Yurt dışından sağlanan hizmetler karşılığı, temin edilen belgelerin bedellerinin ne şekilde ödeneceğine dair mevzuatımızda açık bir ifade veya düzenleme bulunmamakla beraber, yurt dışından sağlanan hizmetler karşılığı temin edilen belgelerin (fatura) bedellerinin kambiyo mevzuatı dışında tutulmuş olmasından dolayı, ödemelerin banka aracılığı ile yapıldıktan sonra gider yazılmasında fayda vardır.. İthal edilen mal bedelinin ödenmesi veya prosedürü kambiyo mevzuatına tabi olduğu ve ilgili bankaların kambiyo birimlerince de takip edildiği bilinmektedir.
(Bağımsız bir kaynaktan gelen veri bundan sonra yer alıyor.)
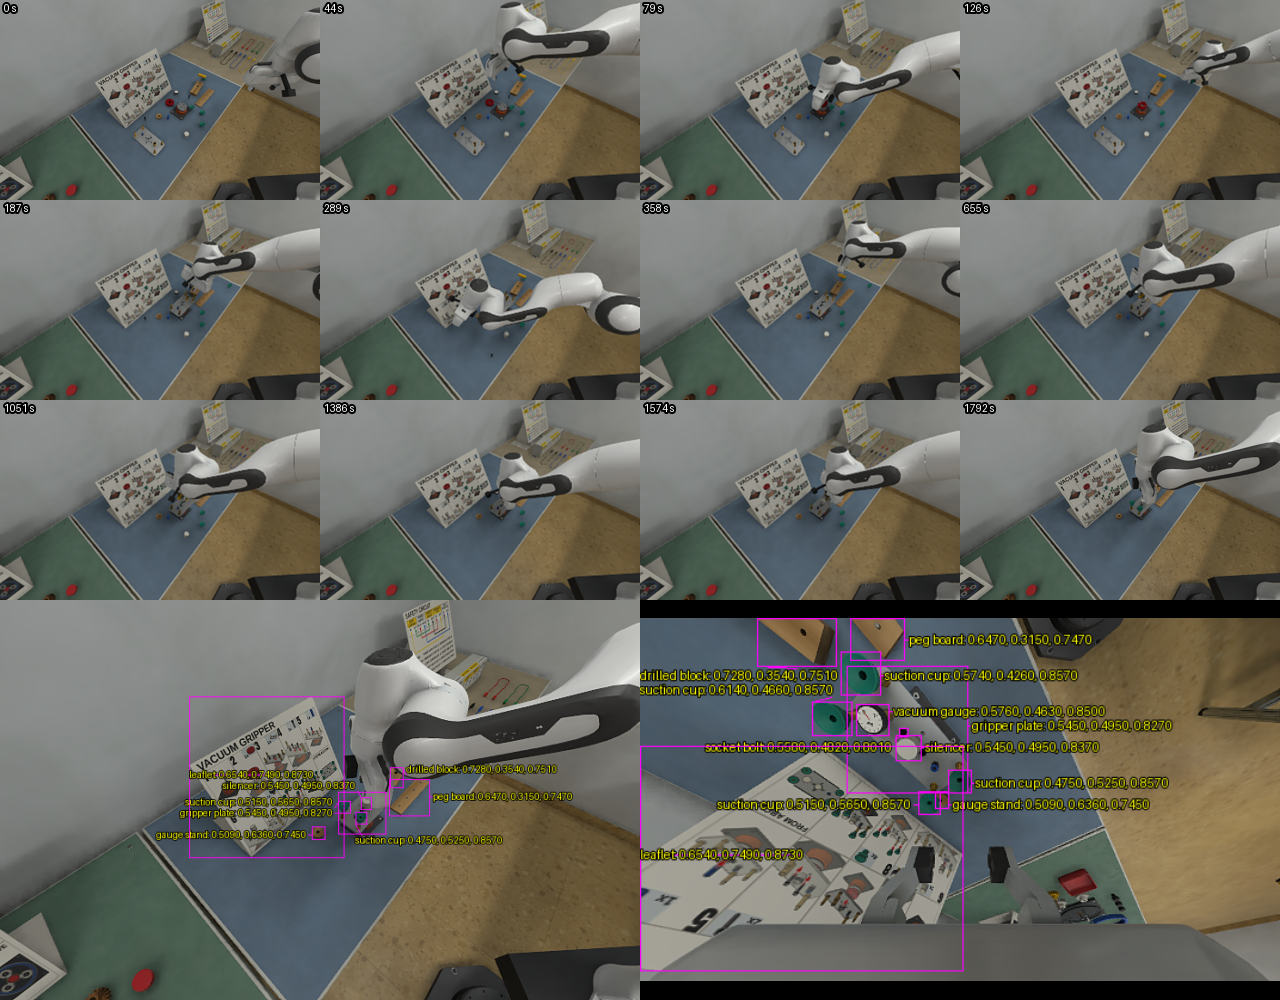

Ancak, hizmet bedelinin takibi kambiyo mevzuatı dışında olması veya bankaların kambiyo birimlerince takibi söz konusu olmadığından konu tamamen mükellefin takibat ve işlemlerine bırakılmış bulunmaktadır.

Hizmetle ilgili fatura ve benzeri belgenin, hizmetten faydalananın eline muhtelif nedenlerle gecikmeli olarak geçmesi halinde, gecikmeli olarak KDV sorumlusuna ulaşmış belgeler bakımından beyan zamanı, belgenin vergi sorumlusunun eline geçtiği tarih itibariyle olmalıdır.

Globalleşen ekonomi, uluslararası rekabet, iç ve dış pazarlarda yaşanan ekonomik sıkıntılar vb. gelişmeler karşısında,dış ticaret mevzuatı ve vergi düzenlemeleri ilişkisinin çok iyi kurularak, düzenlemelerin de buna göre yapılmasında fayda bulunmaktadır. Ayrıca, yurt dışından sağlanan hizmetler için temin edilen belgelerin ne şekilde vergilendirileceğine (hizmetin türü, hizmetten nerede ve nasıl yararlanıldığı) yönelik uygulamada hatalı işlemler veya farklı uygulamaların önüne geçmek için, idare tarafından günün koşullarına göre sağlıklı bir düzenlemeye (tebliğ) ihtiyaç bulunmaktadır.